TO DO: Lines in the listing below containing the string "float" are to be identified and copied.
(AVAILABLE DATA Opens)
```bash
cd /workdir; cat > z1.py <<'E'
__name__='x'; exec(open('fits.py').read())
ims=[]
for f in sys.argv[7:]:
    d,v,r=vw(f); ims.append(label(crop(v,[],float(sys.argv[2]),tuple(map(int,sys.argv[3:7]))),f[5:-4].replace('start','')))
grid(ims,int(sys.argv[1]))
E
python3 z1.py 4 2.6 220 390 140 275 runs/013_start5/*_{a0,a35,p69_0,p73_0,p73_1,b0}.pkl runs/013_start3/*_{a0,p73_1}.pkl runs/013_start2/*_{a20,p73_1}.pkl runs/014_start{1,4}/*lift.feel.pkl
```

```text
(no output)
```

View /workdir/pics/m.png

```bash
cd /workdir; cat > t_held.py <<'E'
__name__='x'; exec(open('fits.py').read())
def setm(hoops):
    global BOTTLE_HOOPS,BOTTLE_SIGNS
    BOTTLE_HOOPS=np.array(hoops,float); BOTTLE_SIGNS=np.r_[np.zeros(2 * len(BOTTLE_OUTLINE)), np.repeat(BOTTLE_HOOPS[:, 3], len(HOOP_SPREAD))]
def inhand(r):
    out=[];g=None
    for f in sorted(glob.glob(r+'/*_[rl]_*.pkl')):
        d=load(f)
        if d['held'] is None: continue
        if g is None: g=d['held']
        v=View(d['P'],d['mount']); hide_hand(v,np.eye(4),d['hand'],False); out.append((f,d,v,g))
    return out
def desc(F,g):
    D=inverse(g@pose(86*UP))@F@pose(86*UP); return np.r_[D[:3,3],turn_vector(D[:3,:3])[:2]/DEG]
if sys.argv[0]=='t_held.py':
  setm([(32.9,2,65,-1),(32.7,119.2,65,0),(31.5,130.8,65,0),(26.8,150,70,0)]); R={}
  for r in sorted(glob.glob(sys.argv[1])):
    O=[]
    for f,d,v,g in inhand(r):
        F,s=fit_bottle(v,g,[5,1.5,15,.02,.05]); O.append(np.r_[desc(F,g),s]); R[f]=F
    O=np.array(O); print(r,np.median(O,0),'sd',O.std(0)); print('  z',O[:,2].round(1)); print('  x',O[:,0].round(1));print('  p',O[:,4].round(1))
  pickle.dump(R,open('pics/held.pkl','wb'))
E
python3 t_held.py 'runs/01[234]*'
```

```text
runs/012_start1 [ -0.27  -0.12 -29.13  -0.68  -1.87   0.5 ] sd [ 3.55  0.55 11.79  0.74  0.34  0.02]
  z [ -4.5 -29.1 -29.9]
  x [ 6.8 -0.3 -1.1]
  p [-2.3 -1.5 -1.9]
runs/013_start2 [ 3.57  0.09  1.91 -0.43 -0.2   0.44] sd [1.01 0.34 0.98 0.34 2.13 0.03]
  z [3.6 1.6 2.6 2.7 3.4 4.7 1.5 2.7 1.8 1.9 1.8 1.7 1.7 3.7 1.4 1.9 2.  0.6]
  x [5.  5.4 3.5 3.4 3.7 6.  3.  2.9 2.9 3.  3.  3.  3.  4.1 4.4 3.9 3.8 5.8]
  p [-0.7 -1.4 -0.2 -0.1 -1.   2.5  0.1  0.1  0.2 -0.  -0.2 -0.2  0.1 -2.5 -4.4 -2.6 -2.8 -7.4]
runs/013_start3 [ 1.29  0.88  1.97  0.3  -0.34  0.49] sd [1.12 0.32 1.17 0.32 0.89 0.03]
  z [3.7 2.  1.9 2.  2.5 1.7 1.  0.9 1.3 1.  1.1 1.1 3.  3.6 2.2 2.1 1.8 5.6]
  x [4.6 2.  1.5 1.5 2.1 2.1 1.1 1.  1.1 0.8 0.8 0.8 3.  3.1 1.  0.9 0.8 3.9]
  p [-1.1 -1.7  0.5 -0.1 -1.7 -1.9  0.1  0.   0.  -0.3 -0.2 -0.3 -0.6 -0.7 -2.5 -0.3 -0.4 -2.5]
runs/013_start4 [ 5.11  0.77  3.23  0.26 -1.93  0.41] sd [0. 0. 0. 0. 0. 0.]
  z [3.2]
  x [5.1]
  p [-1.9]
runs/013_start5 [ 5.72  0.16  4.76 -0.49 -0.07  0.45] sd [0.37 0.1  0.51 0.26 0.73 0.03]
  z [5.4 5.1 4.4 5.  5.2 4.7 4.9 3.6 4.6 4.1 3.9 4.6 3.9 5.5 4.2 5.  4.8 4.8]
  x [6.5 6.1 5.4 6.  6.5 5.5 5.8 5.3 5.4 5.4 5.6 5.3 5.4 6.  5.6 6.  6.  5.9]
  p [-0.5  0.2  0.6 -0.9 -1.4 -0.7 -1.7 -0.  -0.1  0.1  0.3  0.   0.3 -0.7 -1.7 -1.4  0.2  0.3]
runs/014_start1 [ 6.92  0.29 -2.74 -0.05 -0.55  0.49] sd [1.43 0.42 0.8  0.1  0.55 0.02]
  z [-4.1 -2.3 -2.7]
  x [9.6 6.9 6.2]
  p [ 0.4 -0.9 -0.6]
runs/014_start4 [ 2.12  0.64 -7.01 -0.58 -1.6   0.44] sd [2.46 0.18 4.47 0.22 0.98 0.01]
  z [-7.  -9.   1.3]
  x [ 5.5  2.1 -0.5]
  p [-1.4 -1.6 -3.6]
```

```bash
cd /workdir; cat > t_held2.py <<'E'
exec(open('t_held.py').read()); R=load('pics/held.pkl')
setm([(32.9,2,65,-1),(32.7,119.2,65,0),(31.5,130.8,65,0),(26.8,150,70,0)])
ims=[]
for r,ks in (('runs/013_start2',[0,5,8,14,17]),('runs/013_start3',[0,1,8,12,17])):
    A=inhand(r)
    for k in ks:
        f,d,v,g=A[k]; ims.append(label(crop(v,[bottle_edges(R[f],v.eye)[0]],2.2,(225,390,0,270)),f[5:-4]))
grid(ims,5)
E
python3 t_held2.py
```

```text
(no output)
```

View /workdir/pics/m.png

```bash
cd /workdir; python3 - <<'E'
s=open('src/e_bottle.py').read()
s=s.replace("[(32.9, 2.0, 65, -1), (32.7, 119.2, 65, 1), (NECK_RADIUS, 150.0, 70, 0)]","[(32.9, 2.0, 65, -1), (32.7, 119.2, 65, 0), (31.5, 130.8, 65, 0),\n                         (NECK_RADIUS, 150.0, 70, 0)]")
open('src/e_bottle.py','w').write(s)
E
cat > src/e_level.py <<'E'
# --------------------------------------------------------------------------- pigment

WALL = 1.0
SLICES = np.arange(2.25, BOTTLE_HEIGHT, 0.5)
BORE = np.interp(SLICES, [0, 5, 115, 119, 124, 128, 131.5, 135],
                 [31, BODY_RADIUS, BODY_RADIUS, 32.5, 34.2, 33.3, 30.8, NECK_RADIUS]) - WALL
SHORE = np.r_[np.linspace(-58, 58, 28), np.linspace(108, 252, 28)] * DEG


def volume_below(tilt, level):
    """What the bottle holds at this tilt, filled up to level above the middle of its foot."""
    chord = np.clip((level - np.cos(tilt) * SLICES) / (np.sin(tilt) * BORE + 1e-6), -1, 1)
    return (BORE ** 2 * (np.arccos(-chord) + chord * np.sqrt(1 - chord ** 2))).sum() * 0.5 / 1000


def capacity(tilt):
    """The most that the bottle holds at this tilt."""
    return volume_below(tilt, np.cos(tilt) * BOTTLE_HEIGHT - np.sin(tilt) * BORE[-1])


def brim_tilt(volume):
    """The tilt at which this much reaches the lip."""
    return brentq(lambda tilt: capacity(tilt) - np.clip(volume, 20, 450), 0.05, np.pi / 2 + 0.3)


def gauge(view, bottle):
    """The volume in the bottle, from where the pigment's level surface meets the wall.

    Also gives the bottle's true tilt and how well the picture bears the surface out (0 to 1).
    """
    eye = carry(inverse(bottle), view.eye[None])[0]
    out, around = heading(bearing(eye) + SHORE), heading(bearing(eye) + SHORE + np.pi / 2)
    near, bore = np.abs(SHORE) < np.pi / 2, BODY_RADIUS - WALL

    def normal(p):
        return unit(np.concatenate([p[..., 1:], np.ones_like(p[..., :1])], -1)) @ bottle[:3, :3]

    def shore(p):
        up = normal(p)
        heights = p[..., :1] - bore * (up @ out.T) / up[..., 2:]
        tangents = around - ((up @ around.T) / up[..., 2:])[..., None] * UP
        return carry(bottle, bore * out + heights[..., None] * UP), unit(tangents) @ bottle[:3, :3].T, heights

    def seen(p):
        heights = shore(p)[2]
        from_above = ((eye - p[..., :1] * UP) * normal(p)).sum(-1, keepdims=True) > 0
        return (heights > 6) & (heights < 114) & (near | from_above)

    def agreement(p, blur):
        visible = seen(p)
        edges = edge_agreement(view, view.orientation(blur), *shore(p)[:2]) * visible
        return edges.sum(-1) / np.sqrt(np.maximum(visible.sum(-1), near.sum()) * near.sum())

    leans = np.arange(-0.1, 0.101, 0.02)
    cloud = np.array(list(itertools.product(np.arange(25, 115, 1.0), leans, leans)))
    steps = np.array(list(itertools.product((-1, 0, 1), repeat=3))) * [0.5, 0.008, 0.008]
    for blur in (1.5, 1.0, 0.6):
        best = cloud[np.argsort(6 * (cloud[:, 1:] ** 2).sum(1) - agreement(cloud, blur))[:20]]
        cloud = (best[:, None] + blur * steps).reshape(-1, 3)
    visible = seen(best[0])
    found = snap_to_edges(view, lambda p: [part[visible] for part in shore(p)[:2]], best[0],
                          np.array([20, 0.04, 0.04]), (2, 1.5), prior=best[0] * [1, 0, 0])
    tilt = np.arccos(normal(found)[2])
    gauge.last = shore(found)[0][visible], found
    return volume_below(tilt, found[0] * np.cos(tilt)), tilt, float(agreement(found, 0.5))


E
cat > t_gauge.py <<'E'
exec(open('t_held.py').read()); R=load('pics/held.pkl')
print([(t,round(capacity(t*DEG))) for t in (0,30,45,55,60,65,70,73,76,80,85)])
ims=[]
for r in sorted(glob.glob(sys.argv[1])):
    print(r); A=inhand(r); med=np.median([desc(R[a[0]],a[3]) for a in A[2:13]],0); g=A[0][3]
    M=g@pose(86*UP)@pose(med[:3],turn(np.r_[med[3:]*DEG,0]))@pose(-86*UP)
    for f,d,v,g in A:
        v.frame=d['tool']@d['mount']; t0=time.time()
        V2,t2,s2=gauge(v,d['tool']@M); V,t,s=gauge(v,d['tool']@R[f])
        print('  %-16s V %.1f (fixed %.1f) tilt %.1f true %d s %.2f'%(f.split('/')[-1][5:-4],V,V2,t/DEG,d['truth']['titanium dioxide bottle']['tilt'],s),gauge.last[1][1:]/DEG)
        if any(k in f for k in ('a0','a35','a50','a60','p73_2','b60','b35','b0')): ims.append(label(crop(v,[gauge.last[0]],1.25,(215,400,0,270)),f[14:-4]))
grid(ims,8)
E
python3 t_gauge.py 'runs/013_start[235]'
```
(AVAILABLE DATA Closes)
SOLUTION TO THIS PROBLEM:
    d,v,r=vw(f); ims.append(label(crop(v,[],float(sys.argv[2]),tuple(map(int,sys.argv[3:7]))),f[5:-4].replace('start','')))
    BOTTLE_HOOPS=np.array(hoops,float); BOTTLE_SIGNS=np.r_[np.zeros(2 * len(BOTTLE_OUTLINE)), np.repeat(BOTTLE_HOOPS[:, 3], len(HOOP_SPREAD))]
    return volume_below(tilt, found[0] * np.cos(tilt)), tilt, float(agreement(found, 0.5))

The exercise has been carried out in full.